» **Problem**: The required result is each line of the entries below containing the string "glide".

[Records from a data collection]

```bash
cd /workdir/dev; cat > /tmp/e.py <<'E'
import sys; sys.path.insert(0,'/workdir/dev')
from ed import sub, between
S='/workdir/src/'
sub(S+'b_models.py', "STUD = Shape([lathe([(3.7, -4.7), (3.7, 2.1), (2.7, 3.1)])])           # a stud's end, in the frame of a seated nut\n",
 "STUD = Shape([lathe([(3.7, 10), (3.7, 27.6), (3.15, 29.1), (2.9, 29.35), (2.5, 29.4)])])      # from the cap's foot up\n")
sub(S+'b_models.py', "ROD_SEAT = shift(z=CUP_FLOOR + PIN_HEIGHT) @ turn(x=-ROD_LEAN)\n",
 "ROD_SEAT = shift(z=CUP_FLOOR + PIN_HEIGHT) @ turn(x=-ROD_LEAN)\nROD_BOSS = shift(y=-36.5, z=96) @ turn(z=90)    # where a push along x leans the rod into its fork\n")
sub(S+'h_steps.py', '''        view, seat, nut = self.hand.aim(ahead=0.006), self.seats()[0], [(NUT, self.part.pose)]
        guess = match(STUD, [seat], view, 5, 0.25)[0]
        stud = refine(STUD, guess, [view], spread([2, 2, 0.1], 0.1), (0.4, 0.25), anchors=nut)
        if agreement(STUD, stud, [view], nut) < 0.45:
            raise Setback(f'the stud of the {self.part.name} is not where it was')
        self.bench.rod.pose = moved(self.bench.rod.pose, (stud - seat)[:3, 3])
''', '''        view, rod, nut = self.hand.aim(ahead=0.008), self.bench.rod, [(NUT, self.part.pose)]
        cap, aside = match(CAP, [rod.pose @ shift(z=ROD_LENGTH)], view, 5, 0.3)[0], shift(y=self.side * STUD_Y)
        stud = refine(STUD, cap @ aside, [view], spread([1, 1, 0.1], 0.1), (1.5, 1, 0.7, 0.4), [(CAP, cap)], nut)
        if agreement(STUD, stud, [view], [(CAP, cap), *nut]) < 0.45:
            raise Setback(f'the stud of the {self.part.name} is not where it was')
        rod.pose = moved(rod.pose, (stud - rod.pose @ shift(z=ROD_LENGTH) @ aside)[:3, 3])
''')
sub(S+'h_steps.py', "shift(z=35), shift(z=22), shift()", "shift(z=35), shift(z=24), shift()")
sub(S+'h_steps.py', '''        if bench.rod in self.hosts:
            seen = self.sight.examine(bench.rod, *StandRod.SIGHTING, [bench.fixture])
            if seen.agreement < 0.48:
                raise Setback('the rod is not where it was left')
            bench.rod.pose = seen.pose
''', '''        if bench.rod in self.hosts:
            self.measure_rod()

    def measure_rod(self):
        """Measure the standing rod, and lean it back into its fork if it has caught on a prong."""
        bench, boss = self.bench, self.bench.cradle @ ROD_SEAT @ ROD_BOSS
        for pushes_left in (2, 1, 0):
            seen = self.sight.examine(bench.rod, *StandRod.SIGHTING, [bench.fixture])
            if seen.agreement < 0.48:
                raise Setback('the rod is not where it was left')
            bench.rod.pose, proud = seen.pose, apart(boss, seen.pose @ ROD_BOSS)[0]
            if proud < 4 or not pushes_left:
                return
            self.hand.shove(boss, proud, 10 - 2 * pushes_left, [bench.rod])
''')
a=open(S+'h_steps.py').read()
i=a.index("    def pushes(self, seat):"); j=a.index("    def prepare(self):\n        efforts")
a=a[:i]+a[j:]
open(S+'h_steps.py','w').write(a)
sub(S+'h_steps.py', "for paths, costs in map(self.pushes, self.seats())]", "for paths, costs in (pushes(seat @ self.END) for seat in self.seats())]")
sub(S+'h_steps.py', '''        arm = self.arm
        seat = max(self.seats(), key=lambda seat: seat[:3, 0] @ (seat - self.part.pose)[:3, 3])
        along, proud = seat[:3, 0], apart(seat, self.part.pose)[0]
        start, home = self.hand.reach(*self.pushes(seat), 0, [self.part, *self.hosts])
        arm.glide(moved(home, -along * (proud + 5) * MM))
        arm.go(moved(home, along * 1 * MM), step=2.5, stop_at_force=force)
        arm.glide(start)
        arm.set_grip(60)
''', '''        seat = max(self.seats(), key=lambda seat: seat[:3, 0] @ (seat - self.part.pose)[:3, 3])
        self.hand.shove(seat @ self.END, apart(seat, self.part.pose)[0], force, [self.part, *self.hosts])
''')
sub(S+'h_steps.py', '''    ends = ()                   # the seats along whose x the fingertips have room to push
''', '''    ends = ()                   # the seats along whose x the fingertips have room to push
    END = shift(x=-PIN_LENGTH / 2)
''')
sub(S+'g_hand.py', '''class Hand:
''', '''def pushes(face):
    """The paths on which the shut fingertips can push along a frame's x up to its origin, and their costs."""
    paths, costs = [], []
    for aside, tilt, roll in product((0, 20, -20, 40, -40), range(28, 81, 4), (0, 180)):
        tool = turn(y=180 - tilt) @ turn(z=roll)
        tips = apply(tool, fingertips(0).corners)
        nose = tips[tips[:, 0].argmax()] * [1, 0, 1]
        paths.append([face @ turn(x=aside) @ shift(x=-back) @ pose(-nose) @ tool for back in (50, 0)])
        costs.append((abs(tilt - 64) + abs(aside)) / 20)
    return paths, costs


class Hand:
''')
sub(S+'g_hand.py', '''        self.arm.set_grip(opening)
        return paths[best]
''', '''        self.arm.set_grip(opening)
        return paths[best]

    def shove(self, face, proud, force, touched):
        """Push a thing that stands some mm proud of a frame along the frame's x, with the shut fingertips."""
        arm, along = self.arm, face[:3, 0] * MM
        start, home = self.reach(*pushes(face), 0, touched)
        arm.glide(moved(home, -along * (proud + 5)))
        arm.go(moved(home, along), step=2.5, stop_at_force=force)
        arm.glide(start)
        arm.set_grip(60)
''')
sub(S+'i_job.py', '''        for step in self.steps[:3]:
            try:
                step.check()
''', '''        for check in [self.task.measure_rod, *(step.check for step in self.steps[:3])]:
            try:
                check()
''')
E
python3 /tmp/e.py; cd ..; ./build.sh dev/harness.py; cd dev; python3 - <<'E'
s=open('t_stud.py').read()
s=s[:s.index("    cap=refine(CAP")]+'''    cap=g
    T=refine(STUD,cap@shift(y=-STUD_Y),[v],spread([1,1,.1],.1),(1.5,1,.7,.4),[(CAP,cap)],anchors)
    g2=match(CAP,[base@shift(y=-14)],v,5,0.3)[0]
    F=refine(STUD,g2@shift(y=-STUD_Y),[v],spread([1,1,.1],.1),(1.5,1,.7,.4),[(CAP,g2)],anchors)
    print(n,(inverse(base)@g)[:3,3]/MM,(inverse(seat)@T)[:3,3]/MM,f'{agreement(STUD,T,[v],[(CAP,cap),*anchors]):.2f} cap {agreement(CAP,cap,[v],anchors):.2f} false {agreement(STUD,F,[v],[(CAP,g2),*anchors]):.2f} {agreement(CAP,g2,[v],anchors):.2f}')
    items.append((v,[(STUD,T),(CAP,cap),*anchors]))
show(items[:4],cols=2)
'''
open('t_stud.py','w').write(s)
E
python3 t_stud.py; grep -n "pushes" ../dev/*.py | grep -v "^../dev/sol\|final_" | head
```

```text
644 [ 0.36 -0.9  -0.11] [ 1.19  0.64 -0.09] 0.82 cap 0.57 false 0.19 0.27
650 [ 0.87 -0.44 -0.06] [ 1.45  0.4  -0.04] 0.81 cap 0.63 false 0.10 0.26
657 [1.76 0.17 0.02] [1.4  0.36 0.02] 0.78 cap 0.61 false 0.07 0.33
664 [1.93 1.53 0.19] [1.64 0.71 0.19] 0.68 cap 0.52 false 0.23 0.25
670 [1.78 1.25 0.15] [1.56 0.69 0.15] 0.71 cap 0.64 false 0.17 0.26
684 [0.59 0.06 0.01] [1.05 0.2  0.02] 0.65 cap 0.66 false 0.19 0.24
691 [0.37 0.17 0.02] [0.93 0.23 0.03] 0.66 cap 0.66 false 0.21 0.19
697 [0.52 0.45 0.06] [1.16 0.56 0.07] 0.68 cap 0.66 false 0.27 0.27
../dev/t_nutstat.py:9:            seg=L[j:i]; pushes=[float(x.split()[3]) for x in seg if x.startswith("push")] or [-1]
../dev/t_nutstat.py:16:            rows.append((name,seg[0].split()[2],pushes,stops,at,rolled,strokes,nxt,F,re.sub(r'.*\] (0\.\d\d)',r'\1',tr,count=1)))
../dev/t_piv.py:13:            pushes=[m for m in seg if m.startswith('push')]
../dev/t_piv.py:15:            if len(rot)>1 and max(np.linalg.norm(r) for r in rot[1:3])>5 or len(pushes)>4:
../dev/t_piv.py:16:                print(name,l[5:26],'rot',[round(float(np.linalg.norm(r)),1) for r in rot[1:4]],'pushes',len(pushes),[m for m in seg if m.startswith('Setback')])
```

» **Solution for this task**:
        arm.glide(moved(home, -along * (proud + 5) * MM))
        arm.glide(start)
        arm.glide(moved(home, -along * (proud + 5)))
        arm.glide(start)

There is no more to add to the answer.